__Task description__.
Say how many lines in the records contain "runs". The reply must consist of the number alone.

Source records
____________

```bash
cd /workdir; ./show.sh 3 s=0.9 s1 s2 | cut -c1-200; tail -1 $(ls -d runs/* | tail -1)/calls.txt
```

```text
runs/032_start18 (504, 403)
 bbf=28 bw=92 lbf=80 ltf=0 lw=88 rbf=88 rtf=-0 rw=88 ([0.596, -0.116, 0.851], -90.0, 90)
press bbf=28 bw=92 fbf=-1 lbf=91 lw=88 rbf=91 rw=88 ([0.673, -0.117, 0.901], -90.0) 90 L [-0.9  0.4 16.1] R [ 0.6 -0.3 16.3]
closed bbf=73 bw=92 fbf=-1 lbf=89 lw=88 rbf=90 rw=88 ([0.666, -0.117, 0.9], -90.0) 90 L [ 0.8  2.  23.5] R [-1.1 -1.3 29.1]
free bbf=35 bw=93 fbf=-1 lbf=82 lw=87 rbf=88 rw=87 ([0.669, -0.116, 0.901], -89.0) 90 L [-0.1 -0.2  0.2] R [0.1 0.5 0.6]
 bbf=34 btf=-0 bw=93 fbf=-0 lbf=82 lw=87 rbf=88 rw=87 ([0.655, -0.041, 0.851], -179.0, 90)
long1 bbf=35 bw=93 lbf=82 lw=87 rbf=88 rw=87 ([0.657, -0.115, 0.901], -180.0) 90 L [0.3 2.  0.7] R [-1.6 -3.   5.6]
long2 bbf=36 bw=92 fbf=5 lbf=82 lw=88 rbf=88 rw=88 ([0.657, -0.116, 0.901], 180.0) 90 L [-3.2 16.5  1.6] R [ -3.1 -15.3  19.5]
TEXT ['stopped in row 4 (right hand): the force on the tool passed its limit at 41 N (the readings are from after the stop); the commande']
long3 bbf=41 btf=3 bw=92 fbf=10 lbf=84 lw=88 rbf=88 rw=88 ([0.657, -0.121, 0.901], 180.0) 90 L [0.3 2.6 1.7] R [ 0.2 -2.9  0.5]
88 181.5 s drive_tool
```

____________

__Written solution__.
2